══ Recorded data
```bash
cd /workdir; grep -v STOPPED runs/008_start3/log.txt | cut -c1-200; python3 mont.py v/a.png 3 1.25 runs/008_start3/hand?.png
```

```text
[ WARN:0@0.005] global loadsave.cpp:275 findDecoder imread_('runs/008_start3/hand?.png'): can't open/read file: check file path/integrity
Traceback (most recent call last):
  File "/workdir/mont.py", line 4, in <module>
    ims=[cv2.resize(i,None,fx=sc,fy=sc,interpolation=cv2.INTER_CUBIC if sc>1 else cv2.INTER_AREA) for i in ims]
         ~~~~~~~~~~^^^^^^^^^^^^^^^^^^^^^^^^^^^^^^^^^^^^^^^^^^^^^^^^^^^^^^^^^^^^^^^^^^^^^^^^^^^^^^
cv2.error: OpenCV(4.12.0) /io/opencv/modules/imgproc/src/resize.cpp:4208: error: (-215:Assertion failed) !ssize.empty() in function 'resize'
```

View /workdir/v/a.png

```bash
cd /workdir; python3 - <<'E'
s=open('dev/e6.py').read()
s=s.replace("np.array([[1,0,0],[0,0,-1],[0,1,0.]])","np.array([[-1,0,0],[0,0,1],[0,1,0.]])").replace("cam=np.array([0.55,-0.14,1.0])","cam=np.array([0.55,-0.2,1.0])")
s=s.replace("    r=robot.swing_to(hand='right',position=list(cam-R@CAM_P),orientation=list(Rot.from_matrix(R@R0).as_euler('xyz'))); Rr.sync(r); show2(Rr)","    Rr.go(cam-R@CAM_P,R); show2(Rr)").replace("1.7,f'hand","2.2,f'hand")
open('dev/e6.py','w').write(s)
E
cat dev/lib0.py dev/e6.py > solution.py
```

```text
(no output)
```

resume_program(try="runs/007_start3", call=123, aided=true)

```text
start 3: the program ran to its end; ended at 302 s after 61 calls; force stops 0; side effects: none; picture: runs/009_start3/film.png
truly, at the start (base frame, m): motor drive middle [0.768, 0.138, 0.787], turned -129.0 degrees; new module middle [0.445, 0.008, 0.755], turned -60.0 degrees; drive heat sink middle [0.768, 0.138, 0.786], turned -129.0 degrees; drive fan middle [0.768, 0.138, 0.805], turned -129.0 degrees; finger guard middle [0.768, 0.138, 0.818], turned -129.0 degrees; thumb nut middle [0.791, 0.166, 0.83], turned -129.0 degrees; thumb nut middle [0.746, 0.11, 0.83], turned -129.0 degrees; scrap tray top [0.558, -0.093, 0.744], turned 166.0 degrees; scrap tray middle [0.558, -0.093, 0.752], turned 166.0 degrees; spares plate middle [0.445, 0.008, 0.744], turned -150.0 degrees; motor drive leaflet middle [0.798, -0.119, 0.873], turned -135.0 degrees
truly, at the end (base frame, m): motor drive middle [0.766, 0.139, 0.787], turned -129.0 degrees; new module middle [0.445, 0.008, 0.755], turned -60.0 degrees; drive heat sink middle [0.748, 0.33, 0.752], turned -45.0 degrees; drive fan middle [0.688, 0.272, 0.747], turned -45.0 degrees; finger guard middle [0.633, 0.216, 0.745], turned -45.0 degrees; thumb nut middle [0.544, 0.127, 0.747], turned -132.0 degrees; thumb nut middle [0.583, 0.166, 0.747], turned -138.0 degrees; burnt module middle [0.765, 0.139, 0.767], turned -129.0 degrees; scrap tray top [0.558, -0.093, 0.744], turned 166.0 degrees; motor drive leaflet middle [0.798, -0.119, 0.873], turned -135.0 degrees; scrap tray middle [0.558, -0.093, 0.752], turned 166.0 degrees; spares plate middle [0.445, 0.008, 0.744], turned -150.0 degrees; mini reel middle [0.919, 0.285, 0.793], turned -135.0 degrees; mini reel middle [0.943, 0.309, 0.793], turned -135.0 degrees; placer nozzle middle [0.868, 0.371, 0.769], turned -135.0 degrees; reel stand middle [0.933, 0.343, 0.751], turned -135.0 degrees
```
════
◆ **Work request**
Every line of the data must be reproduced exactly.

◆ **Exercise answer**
```bash
cd /workdir; grep -v STOPPED runs/008_start3/log.txt | cut -c1-200; python3 mont.py v/a.png 3 1.25 runs/008_start3/hand?.png
```

```text
[ WARN:0@0.005] global loadsave.cpp:275 findDecoder imread_('runs/008_start3/hand?.png'): can't open/read file: check file path/integrity
Traceback (most recent call last):
  File "/workdir/mont.py", line 4, in <module>
    ims=[cv2.resize(i,None,fx=sc,fy=sc,interpolation=cv2.INTER_CUBIC if sc>1 else cv2.INTER_AREA) for i in ims]
         ~~~~~~~~~~^^^^^^^^^^^^^^^^^^^^^^^^^^^^^^^^^^^^^^^^^^^^^^^^^^^^^^^^^^^^^^^^^^^^^^^^^^^^^^
cv2.error: OpenCV(4.12.0) /io/opencv/modules/imgproc/src/resize.cpp:4208: error: (-215:Assertion failed) !ssize.empty() in function 'resize'
```

View /workdir/v/a.png

```bash
cd /workdir; python3 - <<'E'
s=open('dev/e6.py').read()
s=s.replace("np.array([[1,0,0],[0,0,-1],[0,1,0.]])","np.array([[-1,0,0],[0,0,1],[0,1,0.]])").replace("cam=np.array([0.55,-0.14,1.0])","cam=np.array([0.55,-0.2,1.0])")
s=s.replace("    r=robot.swing_to(hand='right',position=list(cam-R@CAM_P),orientation=list(Rot.from_matrix(R@R0).as_euler('xyz'))); Rr.sync(r); show2(Rr)","    Rr.go(cam-R@CAM_P,R); show2(Rr)").replace("1.7,f'hand","2.2,f'hand")
open('dev/e6.py','w').write(s)
E
cat dev/lib0.py dev/e6.py > solution.py
```

```text
(no output)
```

resume_program(try="runs/007_start3", call=123, aided=true)

```text
start 3: the program ran to its end; ended at 302 s after 61 calls; force stops 0; side effects: none; picture: runs/009_start3/film.png
truly, at the start (base frame, m): motor drive middle [0.768, 0.138, 0.787], turned -129.0 degrees; new module middle [0.445, 0.008, 0.755], turned -60.0 degrees; drive heat sink middle [0.768, 0.138, 0.786], turned -129.0 degrees; drive fan middle [0.768, 0.138, 0.805], turned -129.0 degrees; finger guard middle [0.768, 0.138, 0.818], turned -129.0 degrees; thumb nut middle [0.791, 0.166, 0.83], turned -129.0 degrees; thumb nut middle [0.746, 0.11, 0.83], turned -129.0 degrees; scrap tray top [0.558, -0.093, 0.744], turned 166.0 degrees; scrap tray middle [0.558, -0.093, 0.752], turned 166.0 degrees; spares plate middle [0.445, 0.008, 0.744], turned -150.0 degrees; motor drive leaflet middle [0.798, -0.119, 0.873], turned -135.0 degrees
truly, at the end (base frame, m): motor drive middle [0.766, 0.139, 0.787], turned -129.0 degrees; new module middle [0.445, 0.008, 0.755], turned -60.0 degrees; drive heat sink middle [0.748, 0.33, 0.752], turned -45.0 degrees; drive fan middle [0.688, 0.272, 0.747], turned -45.0 degrees; finger guard middle [0.633, 0.216, 0.745], turned -45.0 degrees; thumb nut middle [0.544, 0.127, 0.747], turned -132.0 degrees; thumb nut middle [0.583, 0.166, 0.747], turned -138.0 degrees; burnt module middle [0.765, 0.139, 0.767], turned -129.0 degrees; scrap tray top [0.558, -0.093, 0.744], turned 166.0 degrees; motor drive leaflet middle [0.798, -0.119, 0.873], turned -135.0 degrees; scrap tray middle [0.558, -0.093, 0.752], turned 166.0 degrees; spares plate middle [0.445, 0.008, 0.744], turned -150.0 degrees; mini reel middle [0.919, 0.285, 0.793], turned -135.0 degrees; mini reel middle [0.943, 0.309, 0.793], turned -135.0 degrees; placer nozzle middle [0.868, 0.371, 0.769], turned -135.0 degrees; reel stand middle [0.933, 0.343, 0.751], turned -135.0 degrees
```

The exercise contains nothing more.